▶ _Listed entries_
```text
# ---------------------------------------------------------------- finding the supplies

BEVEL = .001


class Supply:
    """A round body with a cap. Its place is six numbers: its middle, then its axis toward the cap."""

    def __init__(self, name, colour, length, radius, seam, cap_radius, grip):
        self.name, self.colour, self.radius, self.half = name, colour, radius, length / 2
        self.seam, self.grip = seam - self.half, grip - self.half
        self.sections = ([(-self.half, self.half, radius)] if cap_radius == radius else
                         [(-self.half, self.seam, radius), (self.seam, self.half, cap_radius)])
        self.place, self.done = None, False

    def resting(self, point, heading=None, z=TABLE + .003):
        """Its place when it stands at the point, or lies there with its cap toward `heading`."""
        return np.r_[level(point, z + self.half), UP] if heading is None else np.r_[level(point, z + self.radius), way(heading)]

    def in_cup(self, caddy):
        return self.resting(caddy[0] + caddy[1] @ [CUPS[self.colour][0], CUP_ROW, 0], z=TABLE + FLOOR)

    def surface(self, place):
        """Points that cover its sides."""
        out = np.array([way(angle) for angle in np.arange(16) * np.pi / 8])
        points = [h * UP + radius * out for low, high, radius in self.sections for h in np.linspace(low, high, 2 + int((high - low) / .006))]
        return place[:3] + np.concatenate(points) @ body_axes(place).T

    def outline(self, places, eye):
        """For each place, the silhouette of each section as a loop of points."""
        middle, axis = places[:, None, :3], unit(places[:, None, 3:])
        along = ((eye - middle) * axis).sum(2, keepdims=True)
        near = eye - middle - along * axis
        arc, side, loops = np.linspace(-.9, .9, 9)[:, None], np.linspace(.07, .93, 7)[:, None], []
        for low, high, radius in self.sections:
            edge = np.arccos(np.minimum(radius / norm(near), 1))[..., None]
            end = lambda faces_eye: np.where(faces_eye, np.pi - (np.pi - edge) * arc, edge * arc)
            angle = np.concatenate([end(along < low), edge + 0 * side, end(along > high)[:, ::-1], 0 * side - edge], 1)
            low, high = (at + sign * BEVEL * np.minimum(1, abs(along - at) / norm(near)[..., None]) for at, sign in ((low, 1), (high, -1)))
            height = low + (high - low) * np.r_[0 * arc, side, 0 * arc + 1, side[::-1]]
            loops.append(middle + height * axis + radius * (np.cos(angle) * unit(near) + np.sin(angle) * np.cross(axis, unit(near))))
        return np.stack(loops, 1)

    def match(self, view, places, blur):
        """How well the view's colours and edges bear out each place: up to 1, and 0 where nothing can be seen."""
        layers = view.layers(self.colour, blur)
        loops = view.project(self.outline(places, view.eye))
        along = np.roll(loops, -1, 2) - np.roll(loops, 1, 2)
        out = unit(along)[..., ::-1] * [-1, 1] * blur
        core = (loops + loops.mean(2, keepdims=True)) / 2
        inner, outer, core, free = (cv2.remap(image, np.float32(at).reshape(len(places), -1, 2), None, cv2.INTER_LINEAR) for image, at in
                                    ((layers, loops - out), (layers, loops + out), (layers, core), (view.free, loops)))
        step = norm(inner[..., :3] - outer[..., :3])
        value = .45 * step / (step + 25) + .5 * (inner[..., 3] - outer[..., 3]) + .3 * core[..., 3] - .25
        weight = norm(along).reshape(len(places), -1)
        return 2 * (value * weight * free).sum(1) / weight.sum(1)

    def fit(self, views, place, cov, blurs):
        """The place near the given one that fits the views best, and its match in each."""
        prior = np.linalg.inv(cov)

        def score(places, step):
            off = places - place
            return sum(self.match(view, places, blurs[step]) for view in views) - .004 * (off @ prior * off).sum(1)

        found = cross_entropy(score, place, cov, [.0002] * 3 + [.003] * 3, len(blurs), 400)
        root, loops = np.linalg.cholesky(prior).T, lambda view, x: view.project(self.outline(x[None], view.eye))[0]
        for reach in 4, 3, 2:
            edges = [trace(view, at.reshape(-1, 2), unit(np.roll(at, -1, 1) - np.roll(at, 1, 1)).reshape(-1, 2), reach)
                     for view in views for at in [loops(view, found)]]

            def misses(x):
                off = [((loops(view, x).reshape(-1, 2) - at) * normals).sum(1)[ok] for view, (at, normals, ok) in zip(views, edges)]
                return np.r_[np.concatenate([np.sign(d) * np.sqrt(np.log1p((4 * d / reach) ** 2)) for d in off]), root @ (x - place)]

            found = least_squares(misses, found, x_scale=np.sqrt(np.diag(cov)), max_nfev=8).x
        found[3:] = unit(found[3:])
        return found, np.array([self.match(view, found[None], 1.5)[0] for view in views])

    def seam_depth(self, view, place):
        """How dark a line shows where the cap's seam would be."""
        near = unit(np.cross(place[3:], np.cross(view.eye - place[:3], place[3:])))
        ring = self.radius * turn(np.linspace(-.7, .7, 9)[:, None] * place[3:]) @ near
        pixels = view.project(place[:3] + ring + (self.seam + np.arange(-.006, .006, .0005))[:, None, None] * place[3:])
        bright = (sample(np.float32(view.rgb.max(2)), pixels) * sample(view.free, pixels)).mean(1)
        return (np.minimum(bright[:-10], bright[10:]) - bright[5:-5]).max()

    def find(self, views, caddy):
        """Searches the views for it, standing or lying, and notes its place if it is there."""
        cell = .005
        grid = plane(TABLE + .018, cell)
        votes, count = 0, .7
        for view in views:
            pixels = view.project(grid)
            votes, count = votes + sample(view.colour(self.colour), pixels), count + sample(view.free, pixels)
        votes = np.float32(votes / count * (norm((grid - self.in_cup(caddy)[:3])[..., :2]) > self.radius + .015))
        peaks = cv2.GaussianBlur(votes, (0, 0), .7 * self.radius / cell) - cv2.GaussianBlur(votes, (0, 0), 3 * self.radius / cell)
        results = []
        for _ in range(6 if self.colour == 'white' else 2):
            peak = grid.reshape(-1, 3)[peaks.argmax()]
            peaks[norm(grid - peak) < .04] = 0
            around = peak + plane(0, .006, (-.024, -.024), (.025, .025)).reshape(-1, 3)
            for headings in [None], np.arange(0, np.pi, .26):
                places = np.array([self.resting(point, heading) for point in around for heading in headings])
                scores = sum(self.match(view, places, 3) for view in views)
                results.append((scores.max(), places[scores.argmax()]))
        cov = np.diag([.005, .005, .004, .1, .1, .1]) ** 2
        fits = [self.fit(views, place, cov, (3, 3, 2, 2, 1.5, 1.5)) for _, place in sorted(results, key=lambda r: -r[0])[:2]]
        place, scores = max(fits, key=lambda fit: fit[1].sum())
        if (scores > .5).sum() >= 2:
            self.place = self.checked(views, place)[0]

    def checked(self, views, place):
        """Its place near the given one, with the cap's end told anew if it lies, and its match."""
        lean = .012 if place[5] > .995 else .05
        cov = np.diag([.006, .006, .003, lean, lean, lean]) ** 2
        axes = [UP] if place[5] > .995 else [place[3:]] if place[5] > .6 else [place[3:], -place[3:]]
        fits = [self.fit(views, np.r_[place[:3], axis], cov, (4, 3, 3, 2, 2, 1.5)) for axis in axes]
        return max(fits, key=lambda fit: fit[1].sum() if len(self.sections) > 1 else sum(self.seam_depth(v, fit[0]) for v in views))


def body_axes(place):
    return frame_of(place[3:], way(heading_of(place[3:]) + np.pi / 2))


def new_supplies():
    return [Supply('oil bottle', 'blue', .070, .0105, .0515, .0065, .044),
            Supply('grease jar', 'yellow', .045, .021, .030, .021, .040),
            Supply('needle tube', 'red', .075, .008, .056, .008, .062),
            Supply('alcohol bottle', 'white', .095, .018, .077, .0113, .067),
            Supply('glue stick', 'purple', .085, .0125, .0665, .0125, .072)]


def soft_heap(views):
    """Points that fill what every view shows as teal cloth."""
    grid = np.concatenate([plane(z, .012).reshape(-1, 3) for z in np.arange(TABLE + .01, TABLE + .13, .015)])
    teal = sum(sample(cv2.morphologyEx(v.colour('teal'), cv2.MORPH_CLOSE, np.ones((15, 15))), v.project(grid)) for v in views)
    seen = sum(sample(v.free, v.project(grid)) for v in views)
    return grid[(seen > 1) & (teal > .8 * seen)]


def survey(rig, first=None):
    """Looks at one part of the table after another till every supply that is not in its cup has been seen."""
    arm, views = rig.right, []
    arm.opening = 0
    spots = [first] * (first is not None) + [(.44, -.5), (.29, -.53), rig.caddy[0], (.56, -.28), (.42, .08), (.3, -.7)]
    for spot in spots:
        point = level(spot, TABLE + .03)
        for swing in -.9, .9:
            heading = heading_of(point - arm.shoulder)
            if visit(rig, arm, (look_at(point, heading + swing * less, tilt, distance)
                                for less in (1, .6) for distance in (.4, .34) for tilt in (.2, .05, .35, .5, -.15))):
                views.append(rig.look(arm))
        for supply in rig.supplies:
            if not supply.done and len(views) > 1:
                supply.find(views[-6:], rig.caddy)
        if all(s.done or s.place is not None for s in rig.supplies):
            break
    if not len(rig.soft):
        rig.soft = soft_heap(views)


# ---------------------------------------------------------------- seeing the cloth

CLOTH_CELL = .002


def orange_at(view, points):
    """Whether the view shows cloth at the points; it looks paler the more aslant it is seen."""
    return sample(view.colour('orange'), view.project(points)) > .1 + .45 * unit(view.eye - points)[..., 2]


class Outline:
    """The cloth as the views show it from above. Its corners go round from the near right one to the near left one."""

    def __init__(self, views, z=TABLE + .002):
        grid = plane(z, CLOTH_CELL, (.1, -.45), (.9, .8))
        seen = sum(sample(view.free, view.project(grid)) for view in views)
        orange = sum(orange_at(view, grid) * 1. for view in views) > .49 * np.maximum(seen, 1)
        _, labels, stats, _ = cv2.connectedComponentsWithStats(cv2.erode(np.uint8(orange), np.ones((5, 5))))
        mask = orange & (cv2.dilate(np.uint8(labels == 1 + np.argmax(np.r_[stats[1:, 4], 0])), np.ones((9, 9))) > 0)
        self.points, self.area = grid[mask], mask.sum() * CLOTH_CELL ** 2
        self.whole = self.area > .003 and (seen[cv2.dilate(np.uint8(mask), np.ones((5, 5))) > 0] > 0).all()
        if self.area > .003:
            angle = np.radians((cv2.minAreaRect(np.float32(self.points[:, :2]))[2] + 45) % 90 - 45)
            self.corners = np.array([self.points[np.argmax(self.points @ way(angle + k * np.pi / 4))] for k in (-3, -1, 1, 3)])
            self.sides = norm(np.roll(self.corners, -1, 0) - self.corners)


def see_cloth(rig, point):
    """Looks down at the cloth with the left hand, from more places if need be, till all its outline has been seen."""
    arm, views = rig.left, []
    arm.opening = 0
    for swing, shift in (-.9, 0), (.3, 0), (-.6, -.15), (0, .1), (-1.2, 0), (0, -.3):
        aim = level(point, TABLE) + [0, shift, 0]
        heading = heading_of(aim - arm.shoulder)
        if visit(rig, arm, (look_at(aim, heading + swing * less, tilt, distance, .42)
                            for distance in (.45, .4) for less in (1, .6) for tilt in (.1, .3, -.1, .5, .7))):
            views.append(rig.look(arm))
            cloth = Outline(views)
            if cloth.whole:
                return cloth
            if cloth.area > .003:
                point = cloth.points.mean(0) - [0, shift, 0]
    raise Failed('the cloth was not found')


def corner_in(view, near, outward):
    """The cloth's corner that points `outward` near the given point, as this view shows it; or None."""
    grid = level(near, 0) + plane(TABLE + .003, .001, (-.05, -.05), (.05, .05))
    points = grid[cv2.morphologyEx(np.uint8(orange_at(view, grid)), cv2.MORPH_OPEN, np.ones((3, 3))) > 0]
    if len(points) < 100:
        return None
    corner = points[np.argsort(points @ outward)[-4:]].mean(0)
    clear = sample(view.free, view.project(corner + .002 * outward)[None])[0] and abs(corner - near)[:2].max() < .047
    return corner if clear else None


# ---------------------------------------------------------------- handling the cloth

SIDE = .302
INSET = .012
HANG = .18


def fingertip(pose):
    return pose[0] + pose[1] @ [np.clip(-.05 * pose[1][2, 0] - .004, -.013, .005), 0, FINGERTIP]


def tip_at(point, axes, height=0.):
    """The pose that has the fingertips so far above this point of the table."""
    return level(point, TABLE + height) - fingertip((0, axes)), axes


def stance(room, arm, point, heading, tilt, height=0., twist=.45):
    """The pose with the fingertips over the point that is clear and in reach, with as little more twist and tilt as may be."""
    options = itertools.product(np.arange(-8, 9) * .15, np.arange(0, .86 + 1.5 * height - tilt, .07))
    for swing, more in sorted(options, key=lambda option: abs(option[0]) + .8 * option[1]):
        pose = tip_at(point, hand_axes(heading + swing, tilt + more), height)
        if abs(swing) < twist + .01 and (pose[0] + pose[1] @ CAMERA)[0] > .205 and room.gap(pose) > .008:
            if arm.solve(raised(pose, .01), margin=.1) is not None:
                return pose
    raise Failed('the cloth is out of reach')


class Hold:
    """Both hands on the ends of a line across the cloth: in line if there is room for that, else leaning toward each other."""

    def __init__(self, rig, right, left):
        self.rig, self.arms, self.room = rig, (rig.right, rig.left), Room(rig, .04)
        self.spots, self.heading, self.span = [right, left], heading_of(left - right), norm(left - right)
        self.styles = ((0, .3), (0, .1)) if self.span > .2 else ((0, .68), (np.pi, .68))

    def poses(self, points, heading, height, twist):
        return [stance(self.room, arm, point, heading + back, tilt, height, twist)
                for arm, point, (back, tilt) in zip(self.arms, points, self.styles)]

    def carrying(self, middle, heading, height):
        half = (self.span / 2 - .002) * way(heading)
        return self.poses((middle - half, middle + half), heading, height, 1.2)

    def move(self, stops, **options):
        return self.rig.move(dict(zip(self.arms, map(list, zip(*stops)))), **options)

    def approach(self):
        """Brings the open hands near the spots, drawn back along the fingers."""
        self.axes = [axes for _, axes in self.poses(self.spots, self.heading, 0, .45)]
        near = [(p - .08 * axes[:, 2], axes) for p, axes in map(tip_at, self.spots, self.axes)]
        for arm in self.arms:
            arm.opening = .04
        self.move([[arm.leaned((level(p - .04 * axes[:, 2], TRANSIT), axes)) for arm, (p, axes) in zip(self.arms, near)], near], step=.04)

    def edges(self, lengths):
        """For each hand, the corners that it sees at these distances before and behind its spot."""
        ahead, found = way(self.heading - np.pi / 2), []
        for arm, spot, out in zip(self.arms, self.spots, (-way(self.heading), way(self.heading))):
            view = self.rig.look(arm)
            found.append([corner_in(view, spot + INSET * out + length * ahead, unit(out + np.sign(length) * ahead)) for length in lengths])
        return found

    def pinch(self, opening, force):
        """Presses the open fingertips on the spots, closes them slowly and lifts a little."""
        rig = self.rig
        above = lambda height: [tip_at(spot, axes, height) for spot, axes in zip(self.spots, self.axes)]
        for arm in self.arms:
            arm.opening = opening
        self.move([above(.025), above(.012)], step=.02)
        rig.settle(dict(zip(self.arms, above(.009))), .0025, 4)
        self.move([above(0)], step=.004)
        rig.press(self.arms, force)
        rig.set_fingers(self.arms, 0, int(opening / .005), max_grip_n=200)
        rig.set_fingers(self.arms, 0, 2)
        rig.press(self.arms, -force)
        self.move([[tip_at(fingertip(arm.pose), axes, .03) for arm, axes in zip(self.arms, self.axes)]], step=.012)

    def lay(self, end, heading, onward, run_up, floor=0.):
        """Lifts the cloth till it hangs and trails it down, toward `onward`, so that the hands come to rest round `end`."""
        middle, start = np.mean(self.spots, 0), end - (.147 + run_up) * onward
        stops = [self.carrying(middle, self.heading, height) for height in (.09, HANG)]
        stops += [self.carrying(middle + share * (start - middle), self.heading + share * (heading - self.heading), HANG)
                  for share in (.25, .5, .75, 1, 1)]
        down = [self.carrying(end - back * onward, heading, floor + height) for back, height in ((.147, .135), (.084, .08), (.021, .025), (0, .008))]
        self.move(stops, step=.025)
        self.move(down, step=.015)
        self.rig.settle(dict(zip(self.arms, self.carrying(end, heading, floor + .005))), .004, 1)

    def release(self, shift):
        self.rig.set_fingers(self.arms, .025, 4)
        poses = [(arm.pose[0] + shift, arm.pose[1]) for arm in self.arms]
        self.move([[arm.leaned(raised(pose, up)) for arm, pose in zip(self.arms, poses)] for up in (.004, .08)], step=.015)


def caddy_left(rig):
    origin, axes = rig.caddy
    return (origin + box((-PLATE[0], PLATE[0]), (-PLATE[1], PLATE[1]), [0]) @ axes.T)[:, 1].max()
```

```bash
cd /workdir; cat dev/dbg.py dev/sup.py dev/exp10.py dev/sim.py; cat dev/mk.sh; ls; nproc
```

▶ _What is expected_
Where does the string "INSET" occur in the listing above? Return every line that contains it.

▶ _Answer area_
INSET = .012
            found.append([corner_in(view, spot + INSET * out + length * ahead, unit(out + np.sign(length) * ahead)) for length in lengths])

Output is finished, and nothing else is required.